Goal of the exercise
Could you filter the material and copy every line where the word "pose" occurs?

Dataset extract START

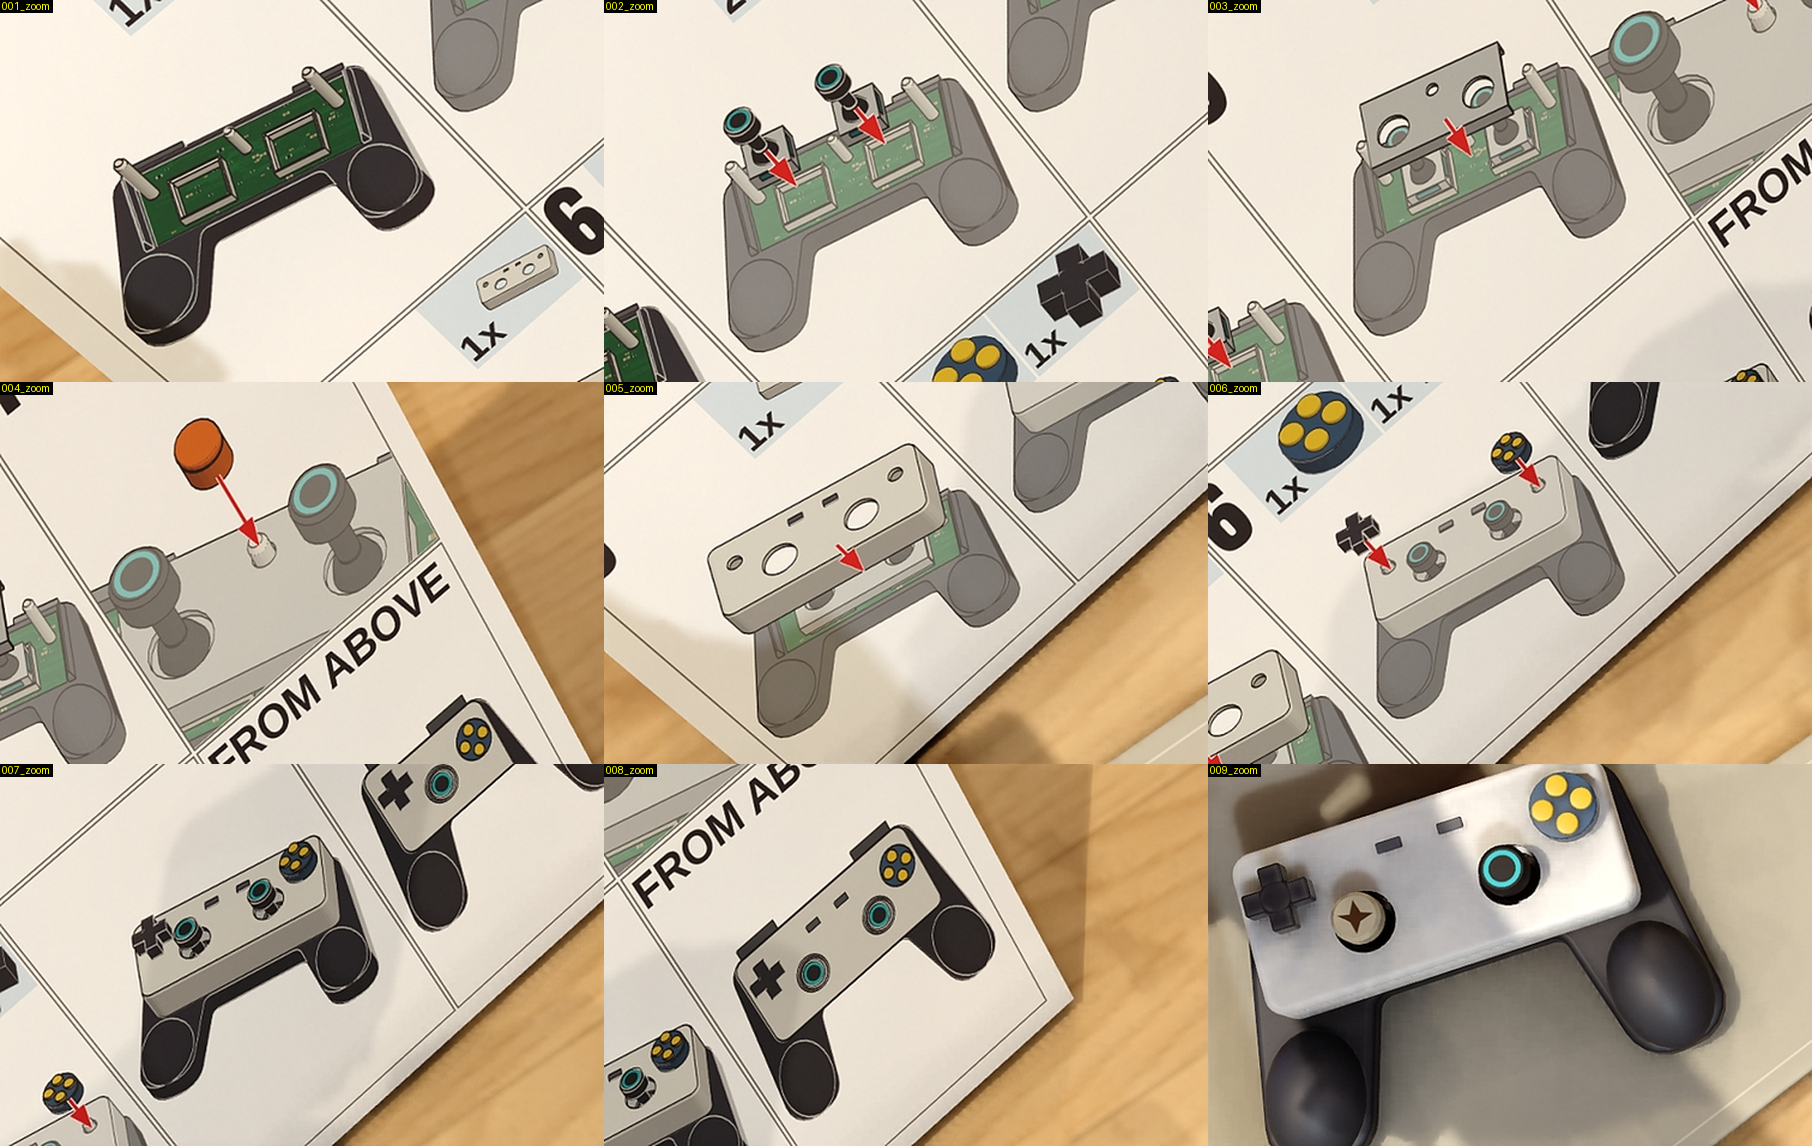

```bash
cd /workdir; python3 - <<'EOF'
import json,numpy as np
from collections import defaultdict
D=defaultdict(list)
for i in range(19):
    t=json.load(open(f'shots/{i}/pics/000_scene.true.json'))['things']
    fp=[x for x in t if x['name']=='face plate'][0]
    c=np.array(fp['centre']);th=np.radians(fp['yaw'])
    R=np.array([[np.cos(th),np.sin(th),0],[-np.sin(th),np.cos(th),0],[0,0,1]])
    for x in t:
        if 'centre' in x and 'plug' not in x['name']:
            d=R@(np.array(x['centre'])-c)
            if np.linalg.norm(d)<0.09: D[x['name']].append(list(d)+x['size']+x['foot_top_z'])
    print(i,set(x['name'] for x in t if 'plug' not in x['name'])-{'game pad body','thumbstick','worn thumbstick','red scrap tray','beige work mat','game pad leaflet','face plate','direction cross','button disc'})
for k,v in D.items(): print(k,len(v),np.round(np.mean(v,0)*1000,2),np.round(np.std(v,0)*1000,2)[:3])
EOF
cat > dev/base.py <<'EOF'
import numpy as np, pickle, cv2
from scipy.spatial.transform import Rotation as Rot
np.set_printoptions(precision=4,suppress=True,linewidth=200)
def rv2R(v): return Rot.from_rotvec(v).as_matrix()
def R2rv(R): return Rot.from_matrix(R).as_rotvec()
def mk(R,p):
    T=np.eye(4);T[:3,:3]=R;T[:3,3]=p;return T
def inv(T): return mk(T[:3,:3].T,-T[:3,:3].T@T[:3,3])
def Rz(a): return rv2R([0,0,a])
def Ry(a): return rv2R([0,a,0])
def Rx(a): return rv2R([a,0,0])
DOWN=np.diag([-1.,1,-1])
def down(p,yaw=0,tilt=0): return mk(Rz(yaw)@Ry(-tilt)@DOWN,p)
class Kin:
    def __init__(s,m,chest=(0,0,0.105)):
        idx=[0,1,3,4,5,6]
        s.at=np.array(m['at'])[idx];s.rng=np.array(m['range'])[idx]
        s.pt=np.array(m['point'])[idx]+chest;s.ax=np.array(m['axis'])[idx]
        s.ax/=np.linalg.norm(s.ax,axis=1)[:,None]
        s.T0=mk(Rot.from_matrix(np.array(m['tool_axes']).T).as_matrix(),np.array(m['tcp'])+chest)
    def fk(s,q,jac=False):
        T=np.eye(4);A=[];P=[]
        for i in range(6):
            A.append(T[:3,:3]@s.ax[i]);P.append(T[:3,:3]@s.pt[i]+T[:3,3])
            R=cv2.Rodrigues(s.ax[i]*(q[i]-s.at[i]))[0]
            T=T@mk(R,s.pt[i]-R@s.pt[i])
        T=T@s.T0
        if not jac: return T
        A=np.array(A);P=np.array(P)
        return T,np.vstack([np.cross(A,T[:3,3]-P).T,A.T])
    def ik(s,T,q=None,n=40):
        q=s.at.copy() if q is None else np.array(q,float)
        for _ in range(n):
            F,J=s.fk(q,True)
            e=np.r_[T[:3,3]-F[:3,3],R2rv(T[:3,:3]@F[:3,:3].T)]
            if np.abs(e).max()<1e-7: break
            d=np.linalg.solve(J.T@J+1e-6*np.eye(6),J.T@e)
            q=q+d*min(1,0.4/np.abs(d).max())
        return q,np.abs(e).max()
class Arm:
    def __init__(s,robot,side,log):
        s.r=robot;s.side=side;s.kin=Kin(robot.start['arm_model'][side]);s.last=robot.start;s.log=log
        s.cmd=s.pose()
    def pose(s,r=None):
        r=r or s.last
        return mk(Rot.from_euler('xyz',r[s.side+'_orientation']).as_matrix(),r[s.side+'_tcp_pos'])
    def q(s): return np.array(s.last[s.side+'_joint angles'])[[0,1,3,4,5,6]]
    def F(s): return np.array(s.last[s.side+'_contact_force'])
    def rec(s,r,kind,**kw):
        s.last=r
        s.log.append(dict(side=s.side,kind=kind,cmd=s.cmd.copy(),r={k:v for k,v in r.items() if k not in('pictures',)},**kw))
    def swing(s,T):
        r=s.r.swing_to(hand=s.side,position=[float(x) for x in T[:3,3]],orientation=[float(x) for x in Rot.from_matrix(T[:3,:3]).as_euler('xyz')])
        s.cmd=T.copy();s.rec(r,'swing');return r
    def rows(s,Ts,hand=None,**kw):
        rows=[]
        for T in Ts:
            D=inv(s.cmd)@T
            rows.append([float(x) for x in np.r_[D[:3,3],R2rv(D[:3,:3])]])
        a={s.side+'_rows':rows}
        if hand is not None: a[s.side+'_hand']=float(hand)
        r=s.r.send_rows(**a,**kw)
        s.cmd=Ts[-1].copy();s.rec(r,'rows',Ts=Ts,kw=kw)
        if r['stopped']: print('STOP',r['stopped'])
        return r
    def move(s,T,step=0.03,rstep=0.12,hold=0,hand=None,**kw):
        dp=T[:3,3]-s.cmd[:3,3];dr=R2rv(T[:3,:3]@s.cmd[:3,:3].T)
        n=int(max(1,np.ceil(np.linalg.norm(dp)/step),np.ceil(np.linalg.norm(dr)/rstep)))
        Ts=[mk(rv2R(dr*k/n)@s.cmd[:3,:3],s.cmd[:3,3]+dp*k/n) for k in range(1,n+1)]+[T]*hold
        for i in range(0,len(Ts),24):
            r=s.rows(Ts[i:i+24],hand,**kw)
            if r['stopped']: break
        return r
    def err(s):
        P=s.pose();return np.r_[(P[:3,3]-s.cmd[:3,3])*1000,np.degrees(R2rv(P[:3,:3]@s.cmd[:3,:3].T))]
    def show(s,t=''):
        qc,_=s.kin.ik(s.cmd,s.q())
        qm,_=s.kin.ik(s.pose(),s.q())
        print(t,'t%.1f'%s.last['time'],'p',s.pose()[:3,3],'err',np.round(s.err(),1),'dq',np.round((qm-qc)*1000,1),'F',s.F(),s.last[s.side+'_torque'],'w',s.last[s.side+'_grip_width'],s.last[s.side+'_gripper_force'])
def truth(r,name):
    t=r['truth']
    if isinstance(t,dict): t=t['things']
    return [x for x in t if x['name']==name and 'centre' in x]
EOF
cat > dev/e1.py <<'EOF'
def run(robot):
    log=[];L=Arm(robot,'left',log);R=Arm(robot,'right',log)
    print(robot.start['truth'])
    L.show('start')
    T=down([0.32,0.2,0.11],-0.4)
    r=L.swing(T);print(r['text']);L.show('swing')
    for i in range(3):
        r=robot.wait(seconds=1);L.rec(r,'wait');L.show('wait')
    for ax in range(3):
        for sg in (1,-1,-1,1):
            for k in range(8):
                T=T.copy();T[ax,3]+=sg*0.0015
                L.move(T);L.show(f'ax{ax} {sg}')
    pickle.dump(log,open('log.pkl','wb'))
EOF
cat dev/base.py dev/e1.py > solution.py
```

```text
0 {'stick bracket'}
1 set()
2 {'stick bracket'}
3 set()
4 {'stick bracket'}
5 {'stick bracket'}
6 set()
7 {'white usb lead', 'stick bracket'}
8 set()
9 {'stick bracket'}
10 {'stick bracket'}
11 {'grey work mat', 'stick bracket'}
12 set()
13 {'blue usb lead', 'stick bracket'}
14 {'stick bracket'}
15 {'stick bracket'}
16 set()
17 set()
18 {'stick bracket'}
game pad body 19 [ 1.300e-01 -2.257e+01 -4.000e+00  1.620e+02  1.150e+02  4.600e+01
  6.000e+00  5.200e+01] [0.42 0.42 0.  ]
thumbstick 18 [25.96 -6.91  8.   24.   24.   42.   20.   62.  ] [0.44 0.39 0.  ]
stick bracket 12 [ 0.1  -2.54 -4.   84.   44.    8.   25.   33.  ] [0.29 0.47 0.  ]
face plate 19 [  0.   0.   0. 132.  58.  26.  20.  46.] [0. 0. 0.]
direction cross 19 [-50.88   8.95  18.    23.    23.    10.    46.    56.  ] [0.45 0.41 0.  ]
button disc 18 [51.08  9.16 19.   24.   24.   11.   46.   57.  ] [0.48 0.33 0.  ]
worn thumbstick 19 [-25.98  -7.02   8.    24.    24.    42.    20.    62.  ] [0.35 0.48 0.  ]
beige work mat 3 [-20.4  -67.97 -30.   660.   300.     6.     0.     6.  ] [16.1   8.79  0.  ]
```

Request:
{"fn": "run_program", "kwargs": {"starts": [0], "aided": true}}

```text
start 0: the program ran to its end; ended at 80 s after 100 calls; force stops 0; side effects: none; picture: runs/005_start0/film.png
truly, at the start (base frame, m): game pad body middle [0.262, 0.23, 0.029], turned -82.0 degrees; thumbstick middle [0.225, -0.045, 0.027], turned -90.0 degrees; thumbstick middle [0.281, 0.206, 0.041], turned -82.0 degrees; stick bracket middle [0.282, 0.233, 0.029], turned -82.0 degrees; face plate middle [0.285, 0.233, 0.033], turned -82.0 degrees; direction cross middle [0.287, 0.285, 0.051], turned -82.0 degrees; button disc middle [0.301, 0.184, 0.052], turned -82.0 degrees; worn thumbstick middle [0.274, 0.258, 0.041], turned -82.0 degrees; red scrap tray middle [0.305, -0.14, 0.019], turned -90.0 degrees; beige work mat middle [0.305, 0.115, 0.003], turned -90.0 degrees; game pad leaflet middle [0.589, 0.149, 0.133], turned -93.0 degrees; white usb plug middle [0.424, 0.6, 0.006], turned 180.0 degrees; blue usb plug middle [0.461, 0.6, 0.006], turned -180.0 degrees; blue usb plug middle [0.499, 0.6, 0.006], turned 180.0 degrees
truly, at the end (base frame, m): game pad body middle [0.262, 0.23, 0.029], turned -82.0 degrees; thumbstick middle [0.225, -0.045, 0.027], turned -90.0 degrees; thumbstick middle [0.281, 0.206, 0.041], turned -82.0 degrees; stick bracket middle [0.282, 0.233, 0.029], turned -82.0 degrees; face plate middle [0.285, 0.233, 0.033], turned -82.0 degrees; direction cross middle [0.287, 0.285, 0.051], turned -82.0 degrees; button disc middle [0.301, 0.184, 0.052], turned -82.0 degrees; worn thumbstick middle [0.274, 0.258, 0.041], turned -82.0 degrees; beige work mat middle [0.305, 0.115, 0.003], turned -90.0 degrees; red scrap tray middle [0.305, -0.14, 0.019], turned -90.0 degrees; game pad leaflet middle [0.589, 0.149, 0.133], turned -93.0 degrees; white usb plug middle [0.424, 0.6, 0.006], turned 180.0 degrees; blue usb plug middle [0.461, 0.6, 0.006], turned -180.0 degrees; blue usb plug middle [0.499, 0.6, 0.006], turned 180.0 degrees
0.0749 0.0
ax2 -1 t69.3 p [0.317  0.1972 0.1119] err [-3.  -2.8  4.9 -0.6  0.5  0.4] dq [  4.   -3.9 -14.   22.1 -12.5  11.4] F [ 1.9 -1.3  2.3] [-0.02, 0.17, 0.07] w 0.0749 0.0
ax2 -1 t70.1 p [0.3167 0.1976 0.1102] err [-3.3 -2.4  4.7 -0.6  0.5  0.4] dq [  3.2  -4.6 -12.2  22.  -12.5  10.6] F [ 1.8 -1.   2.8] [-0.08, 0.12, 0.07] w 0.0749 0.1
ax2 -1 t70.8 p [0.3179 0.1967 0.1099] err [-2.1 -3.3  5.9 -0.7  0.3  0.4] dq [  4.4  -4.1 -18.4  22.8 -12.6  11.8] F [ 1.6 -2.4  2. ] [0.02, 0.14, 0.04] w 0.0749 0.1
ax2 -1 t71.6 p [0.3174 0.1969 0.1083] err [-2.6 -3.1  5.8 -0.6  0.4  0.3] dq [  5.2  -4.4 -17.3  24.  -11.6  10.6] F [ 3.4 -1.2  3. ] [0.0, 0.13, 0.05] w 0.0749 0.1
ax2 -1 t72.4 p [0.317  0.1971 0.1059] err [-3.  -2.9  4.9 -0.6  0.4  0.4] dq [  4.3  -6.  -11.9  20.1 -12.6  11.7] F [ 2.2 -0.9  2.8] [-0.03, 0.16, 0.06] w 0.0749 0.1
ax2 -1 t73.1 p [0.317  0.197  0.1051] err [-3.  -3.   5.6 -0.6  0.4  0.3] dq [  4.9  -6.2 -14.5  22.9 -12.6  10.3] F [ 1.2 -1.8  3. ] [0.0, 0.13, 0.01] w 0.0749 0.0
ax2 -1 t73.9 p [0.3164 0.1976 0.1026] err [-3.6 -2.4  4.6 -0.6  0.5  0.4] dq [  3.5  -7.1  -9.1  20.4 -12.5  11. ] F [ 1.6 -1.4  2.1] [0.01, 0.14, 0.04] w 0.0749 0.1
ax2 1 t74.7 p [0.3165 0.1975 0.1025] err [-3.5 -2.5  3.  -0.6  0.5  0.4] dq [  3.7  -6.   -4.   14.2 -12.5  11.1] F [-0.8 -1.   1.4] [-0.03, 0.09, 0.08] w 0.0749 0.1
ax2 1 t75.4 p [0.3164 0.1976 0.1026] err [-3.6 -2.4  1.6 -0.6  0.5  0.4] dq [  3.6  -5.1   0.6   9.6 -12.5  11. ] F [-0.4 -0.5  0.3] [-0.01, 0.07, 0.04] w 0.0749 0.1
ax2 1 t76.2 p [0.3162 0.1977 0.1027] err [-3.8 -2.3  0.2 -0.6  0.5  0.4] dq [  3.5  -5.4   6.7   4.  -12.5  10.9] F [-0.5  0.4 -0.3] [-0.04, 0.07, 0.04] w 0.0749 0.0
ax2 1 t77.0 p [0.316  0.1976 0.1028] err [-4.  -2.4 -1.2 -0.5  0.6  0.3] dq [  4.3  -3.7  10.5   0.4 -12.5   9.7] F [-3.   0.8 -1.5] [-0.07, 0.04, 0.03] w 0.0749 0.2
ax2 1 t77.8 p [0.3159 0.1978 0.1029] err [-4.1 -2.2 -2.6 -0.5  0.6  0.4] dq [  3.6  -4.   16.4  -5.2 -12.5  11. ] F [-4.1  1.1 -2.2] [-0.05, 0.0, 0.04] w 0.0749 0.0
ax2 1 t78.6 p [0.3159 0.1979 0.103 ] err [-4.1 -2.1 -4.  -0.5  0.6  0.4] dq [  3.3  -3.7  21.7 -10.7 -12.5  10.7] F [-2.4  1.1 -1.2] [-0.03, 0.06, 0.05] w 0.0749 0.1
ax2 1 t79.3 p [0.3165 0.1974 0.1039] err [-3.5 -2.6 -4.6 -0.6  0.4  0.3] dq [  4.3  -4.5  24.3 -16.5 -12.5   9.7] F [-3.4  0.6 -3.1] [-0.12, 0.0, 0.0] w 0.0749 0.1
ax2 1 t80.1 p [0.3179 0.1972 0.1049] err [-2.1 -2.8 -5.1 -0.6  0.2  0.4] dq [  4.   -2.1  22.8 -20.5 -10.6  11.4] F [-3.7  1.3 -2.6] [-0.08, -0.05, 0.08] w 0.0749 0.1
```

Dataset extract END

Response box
        s.cmd=s.pose()
    def pose(s,r=None):
        P=s.pose();return np.r_[(P[:3,3]-s.cmd[:3,3])*1000,np.degrees(R2rv(P[:3,:3]@s.cmd[:3,:3].T))]
        qm,_=s.kin.ik(s.pose(),s.q())
        print(t,'t%.1f'%s.last['time'],'p',s.pose()[:3,3],'err',np.round(s.err(),1),'dq',np.round((qm-qc)*1000,1),'F',s.F(),s.last[s.side+'_torque'],'w',s.last[s.side+'_grip_width'],s.last[s.side+'_gripper_force'])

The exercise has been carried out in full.